Submitted to: Cereal Chemistry
Publication Type: Peer Reviewed Journal
Publication Acceptance Date: 7/6/2010
Publication Date: 11/1/2010
Publication URL: http://naldc.nal.usda.gov/download/49253/PDF
Citation: Peiris, K., Pumphrey, M.O., Dong, Y., Maghirang, E.B., Berzonsky, W., Dowell, F.E. 2010. Near-infrared spectroscopic method for the identification of Fusarium head blight damage and prediction of deoxynivalenol in single wheat kernels. Cereal Chemistry. 87(6):511-517. Interpretive Summary: Proportion of Fusarium damaged kernels (FDK) and deoxynivalenol (DON) content in grain samples are often assessed to evaluate resistance of wheat germplasm for Fusarium Head Blight (FHB) resistance. Visual sorting of kernels to determine FDK% are laborious and subjective while chemical analysis of DON content is destructive and expensive. Therefore, a rapid instrumental technique to evaluate FDK and DON levels objectively and non-destructively is highly beneficial for the enhancement of breeding programs.
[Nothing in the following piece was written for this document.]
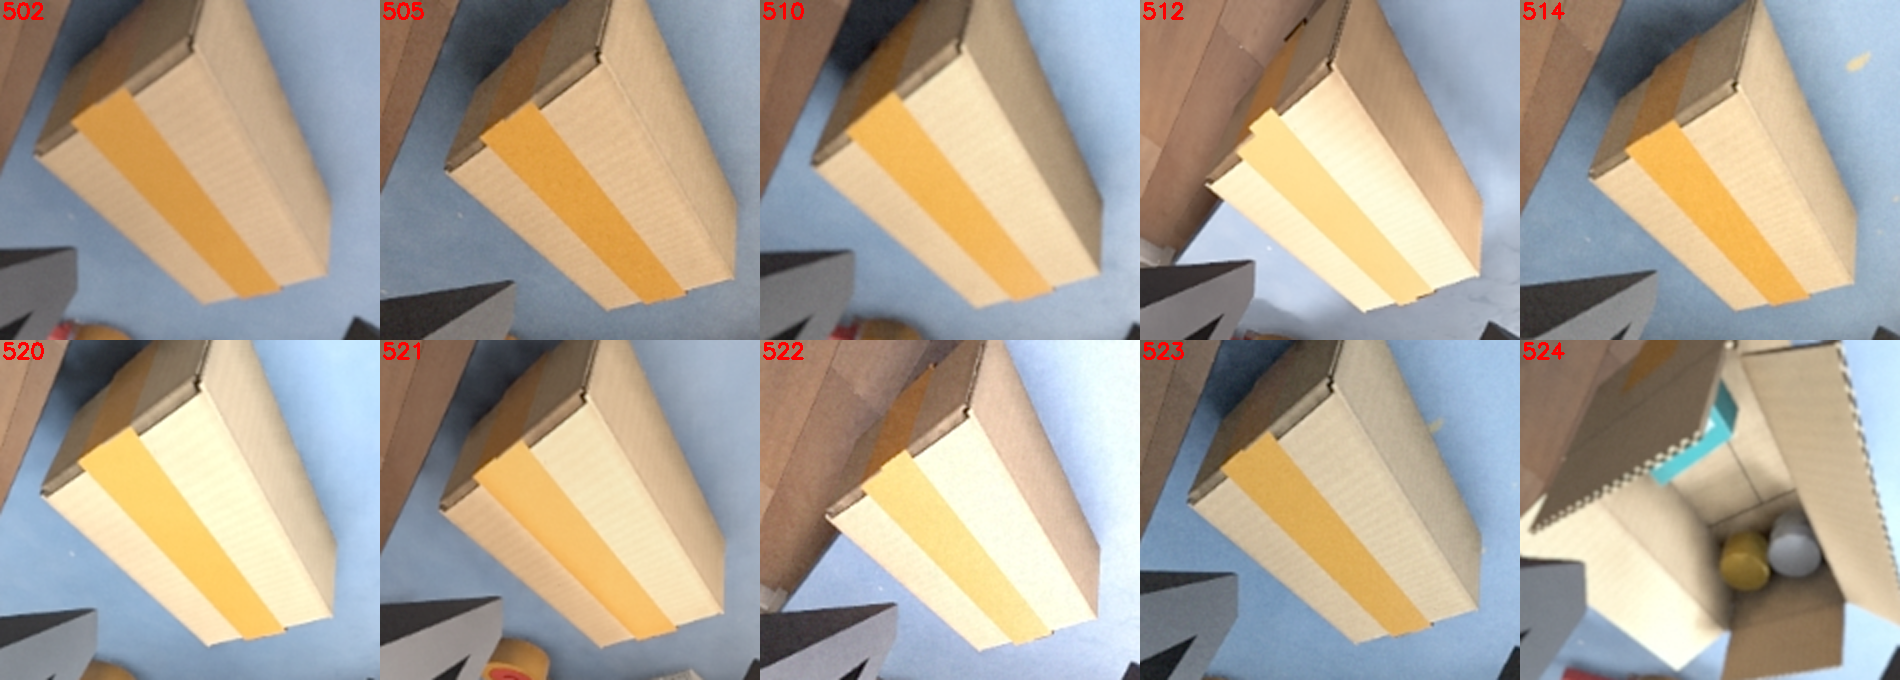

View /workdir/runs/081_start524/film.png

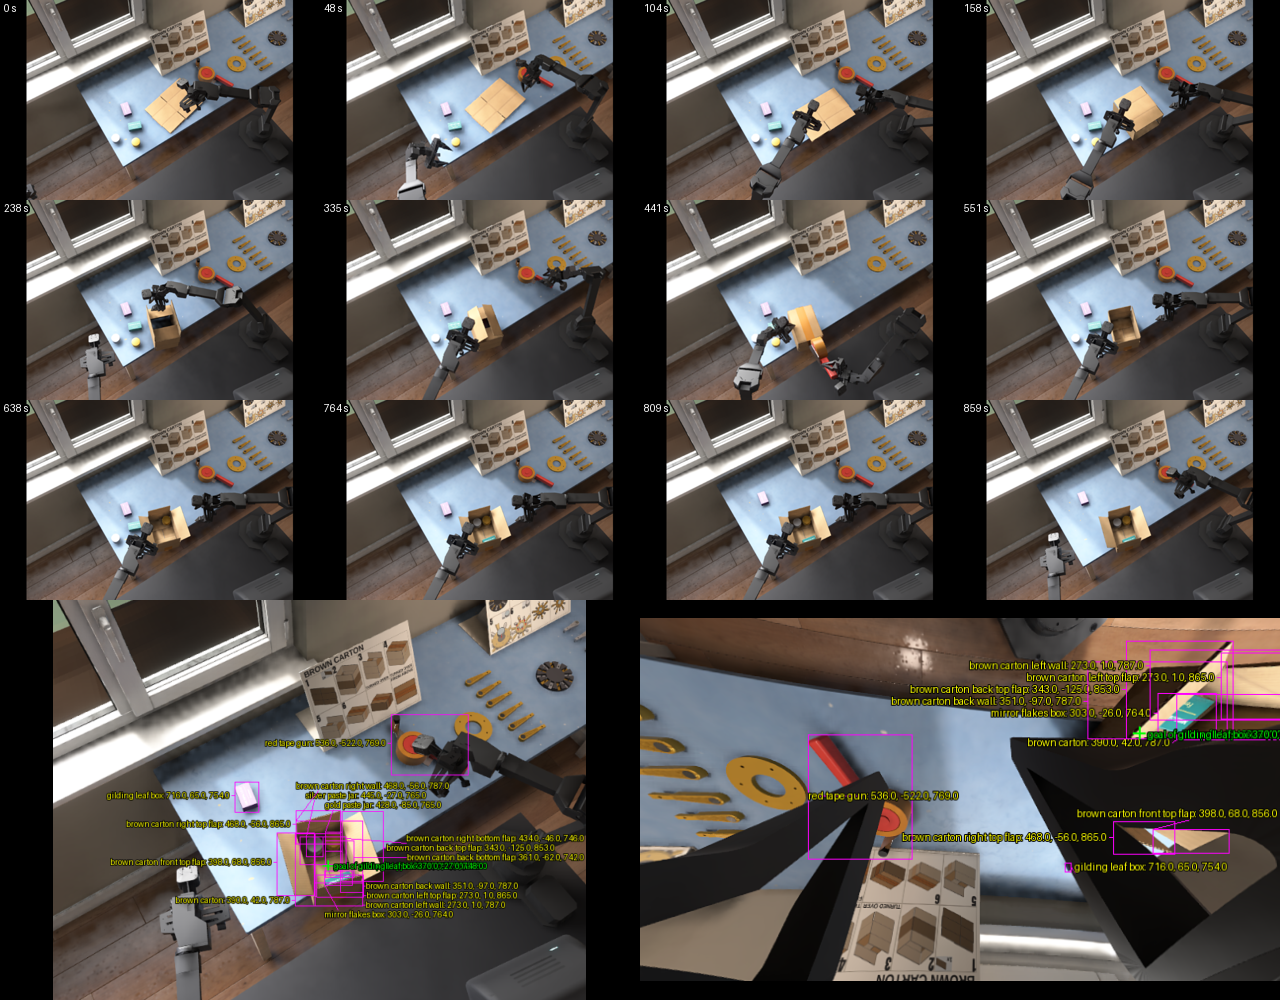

The objective of this study was to develop automated single kernel near-infrared (SKNIR) spectroscopic methods for identification of FDK and for estimating DON levels of single kernels. The techniques developed could classify visually sound and fusarium damaged kernels with an accuracy of 98.8% and 99.9%, respectively. Moreover, the fusarium damaged kernel fraction could be sorted into 2 - 3 sub fractions with low to high DON levels. It was also possible to estimate DON levels of FDK fairly accurately. Compared to traditional methods, these techniques will allow analysis of grain samples for comprehensive evaluation of Fusarium resistance in breeding materials and therefore permit plant breeders and geneticists to evaluate many samples rapidly and cost effectively while retaining the seeds for generation advancement. Agronomists and plant pathologists may also use these techniques for analysis of grain samples in experiments designed for testing fungicides and/or other cultural control treatments for management of FHB disease and DON levels in wheat crops.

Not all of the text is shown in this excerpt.